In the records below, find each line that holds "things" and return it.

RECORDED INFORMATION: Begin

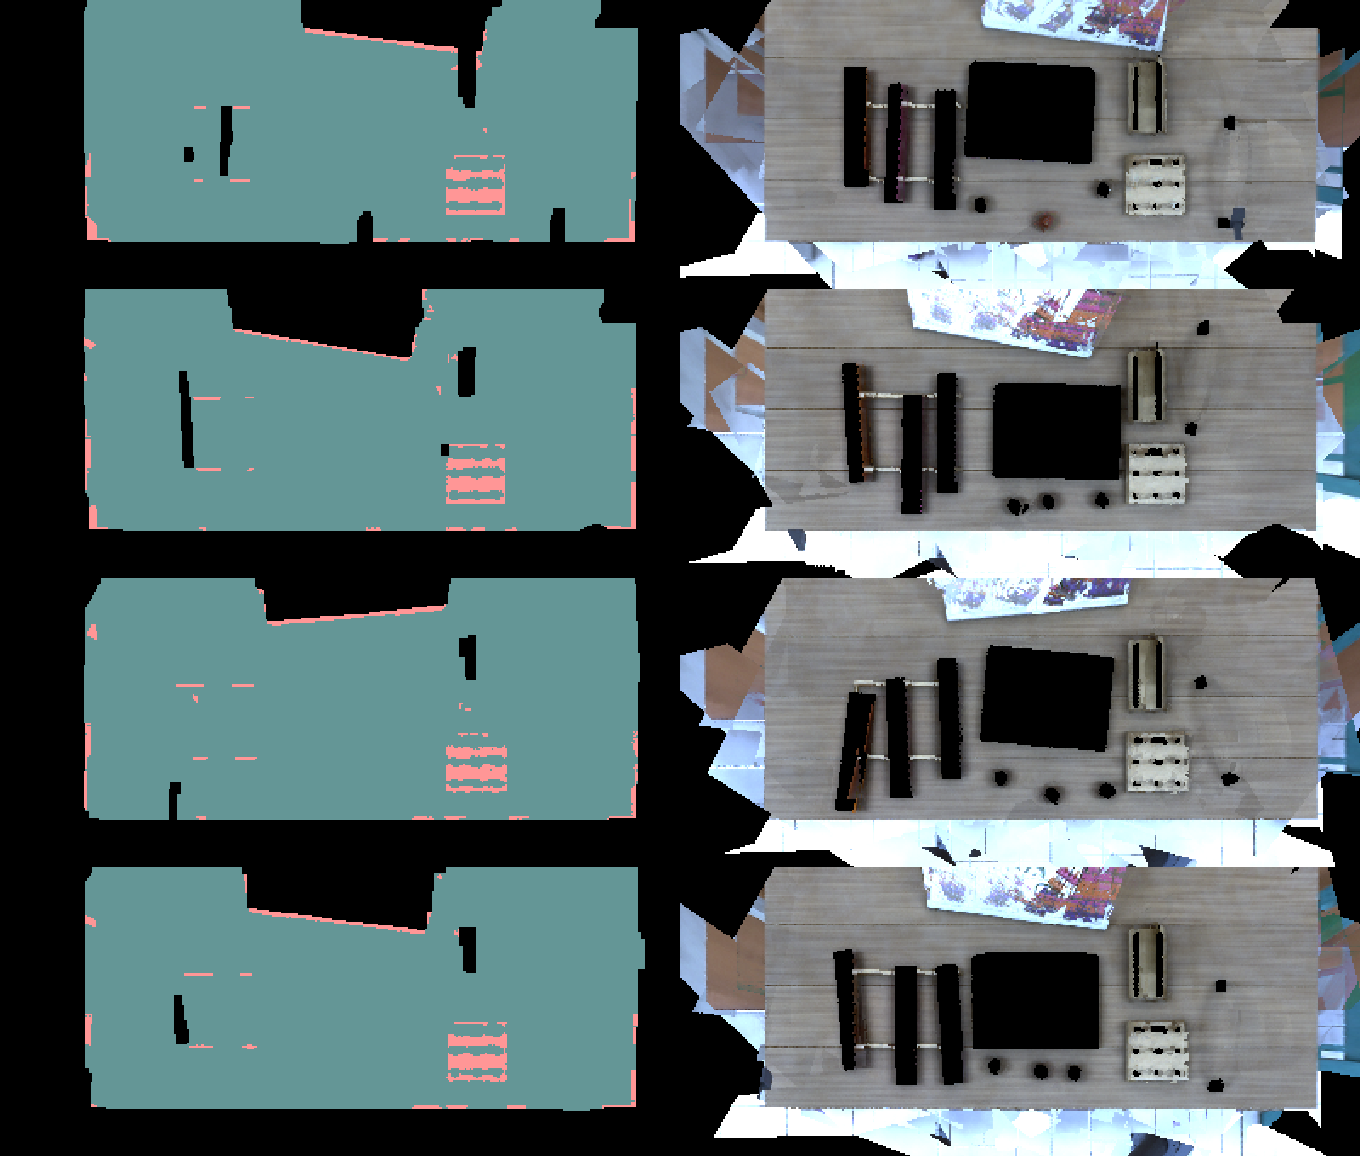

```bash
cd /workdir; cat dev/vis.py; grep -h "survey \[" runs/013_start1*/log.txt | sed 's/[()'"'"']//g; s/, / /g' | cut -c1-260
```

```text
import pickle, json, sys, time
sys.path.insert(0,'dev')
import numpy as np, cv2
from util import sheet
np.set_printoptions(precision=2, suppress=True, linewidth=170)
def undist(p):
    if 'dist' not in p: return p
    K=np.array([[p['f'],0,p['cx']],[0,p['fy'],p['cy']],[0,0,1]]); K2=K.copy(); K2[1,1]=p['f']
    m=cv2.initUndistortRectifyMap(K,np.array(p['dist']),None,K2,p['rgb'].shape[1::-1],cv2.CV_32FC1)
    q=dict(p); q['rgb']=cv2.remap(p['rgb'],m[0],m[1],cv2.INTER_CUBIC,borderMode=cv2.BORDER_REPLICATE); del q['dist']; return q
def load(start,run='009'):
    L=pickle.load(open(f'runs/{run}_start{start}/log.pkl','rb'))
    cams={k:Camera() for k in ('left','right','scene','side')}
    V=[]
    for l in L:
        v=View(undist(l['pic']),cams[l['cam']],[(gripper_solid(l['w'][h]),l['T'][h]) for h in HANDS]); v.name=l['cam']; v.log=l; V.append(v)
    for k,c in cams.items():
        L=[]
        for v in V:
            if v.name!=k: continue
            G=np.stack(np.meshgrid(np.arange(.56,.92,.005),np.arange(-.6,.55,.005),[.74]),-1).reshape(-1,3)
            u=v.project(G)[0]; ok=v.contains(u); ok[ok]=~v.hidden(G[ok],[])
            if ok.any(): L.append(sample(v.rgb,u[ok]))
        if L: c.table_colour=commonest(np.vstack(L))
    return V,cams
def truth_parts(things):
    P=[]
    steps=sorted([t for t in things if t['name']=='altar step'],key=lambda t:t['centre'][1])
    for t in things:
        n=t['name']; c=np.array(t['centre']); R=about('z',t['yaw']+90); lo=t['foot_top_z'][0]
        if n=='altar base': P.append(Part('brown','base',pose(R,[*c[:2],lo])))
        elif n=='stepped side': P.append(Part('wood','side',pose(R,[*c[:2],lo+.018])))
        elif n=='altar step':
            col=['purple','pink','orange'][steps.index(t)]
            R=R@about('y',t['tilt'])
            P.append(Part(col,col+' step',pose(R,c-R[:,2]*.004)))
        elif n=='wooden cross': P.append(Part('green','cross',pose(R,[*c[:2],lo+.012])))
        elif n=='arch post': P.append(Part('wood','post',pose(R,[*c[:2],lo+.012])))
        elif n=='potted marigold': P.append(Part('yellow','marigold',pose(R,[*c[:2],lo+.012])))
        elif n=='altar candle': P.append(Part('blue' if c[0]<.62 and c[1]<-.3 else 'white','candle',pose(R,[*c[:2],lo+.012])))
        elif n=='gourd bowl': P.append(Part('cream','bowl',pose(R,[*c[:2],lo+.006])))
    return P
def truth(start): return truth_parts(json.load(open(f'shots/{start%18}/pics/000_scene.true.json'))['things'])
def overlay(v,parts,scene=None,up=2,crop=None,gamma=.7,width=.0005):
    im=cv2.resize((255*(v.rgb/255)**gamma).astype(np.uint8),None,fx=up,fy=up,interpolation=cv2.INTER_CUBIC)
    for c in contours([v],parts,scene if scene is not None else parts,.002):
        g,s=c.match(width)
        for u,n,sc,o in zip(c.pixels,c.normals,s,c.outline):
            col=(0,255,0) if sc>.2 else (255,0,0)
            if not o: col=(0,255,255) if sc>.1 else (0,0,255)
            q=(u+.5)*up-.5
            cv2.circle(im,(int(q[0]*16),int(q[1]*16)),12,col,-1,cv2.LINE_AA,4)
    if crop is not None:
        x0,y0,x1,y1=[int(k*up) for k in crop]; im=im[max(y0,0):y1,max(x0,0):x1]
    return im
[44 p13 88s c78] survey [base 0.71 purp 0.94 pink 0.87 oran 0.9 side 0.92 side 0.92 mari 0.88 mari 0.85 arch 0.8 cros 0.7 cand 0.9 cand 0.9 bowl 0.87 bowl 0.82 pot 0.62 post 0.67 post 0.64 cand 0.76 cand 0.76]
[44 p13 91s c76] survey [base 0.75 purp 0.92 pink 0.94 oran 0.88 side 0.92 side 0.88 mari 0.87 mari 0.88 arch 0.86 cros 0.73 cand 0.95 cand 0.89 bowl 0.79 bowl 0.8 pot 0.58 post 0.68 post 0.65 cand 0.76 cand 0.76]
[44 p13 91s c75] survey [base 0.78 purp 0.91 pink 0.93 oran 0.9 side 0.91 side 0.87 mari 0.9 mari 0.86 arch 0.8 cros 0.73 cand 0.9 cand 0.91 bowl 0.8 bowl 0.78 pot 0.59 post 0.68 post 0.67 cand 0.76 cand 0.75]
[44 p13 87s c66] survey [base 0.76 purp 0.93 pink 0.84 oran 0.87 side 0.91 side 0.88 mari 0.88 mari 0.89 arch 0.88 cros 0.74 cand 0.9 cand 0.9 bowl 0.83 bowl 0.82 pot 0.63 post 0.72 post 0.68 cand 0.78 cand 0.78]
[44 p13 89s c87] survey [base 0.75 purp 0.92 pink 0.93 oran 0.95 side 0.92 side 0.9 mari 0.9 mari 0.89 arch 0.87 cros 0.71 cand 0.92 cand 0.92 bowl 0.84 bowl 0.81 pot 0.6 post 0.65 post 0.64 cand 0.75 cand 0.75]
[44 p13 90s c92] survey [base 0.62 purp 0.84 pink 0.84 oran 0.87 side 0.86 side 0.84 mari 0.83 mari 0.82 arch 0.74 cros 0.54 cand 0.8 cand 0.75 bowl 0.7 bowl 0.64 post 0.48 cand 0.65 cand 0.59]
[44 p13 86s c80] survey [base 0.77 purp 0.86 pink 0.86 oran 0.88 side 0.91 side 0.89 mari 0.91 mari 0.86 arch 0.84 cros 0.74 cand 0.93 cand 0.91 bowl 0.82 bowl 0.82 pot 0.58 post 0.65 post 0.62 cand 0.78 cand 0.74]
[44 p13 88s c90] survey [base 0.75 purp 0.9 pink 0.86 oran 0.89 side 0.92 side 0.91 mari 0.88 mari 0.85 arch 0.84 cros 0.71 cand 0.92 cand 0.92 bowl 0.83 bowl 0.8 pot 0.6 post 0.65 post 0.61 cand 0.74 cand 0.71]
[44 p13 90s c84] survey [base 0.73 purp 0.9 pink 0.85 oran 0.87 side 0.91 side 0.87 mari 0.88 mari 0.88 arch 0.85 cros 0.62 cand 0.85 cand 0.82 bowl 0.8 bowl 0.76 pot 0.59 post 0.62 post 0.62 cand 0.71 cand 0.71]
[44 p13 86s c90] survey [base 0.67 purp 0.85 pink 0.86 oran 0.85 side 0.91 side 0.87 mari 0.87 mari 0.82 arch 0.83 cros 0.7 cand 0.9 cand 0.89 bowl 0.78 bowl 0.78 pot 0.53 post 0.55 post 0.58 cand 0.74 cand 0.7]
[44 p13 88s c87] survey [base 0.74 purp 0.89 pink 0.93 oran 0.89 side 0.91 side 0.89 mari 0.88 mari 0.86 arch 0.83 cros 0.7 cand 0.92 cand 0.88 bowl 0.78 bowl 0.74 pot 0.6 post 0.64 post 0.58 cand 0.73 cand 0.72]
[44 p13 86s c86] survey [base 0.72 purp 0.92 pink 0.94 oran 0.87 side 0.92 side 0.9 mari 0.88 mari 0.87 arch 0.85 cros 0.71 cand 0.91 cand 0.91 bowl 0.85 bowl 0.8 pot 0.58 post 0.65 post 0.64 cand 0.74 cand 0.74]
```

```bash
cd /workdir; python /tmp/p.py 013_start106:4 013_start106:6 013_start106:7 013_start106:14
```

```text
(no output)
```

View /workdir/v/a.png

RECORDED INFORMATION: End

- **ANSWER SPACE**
def truth_parts(things):
    steps=sorted([t for t in things if t['name']=='altar step'],key=lambda t:t['centre'][1])
    for t in things:
def truth(start): return truth_parts(json.load(open(f'shots/{start%18}/pics/000_scene.true.json'))['things'])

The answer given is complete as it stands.